Porno, Crystal Meth, Satanismus: Die Doku-Reihe "Wild Germany" (Sa., 22.15 Uhr, ZDF Neo) zeigt ein grelles Deutschland. Dahinter stehen die Macher der deutschen "Vice".

Lässt auch mal die Hüllen fallen: Moderator Manuel Möglich. Bild: c. herzog/zdf

Will man wirklich wissen, warum sich HIV-negative schwule Männer beim ungeschützten Sex mit Infizierten absichtlich das Aidsvirus einfangen? Will man wissen, ob man in Oberfranken die Droge Crystal Meth tatsächlich quasi hinterhergeschmissen bekommt? Ob in diesem Land tatsächlich noch Menschen Opfer von Satanskulten werden?

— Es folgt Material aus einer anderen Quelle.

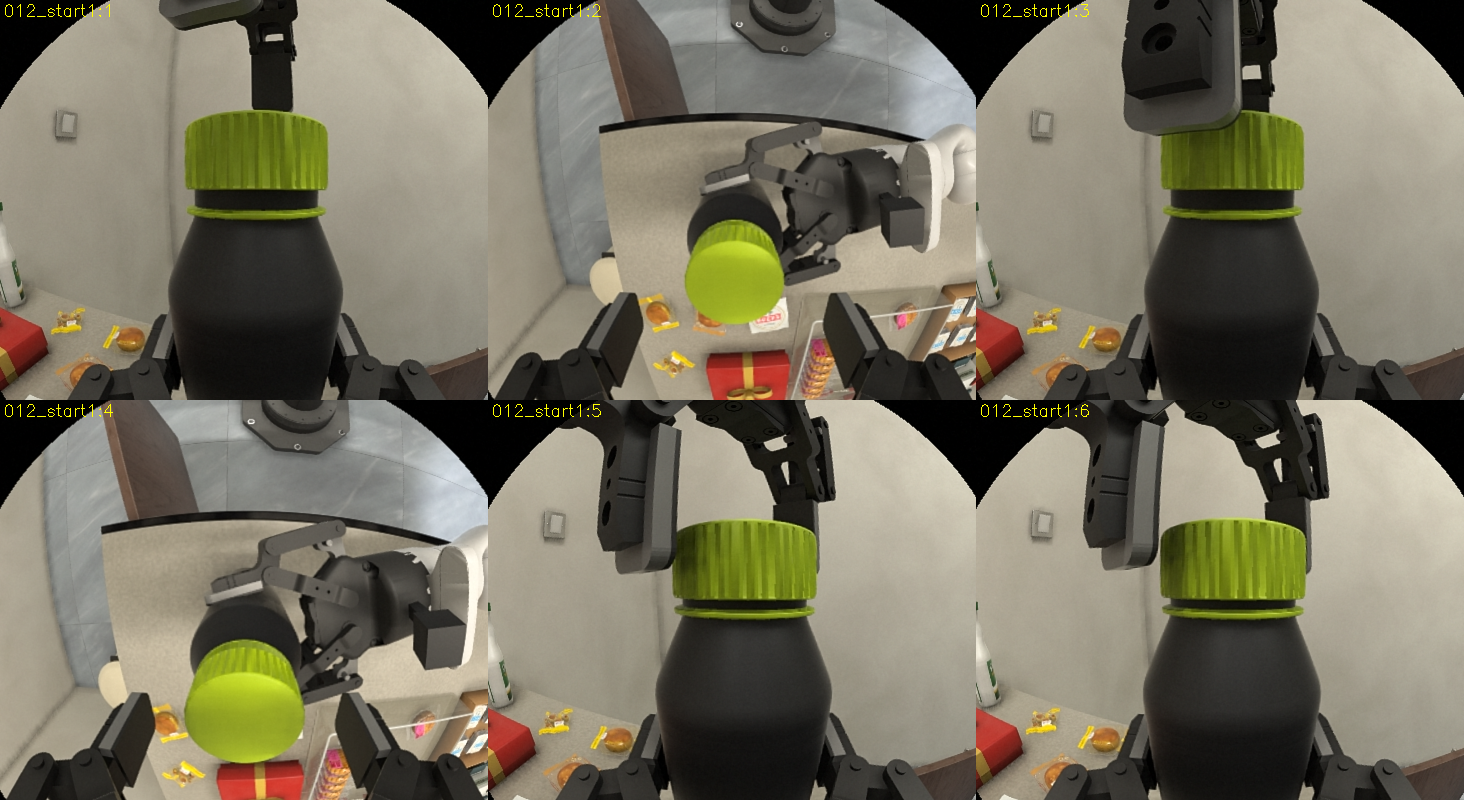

Will man? Ja, doch, eigentlich schon. Vielleicht nicht beim ZDF. Aber bei ZDFneo, dem digitalen Spartensender, der das vergreiste Hauptprogramm seit Ende 2009 mit Serien, Dokus und Reportagen für eine deutlich jüngere Zielgruppe konterkariert, zeigt man sich derlei Themenfeldern aus Dunkel-Deutschland gegenüber aufgeschlossen. Und kauft unbefangen eine sechsteilige Reportagereihe ein, die von der deutschen Vice produziert wurde - diesem Magazin, das sich als Gonzo-Blättchen für urbane Hipster genauso einen Namen gemacht hat wie als Produktionsfirma für tollkühnen Wir-gehen-dahin-wo's-weh-tut-Journalismus, etwa der Doku "Heavy Metal in Baghdad".

Tom Littlewood, Chefredakteur der deutschen Vice hat sich das Format "Wild Germany" ausgedacht und den in Sachen Trendnäschen und subkultureller Beschlagenheit durchaus krediblen Berliner Musikjournalisten Manuel Möglich als rasenden Reporter gewonnen. "Völlig freie Hand" habe der Sender dem Team gelassen, erzählt Möglich, der als "Host" der Sendung seine Recherchen vor laufender Kamera vollführt, vor keiner dubiosen Begegnung zurückschreckt, Experten befragt und auch mal die Hüllen fallen lässt, um authentische Eindrücke von schwulen FKK-Partys in Darkrooms zu gewinnen.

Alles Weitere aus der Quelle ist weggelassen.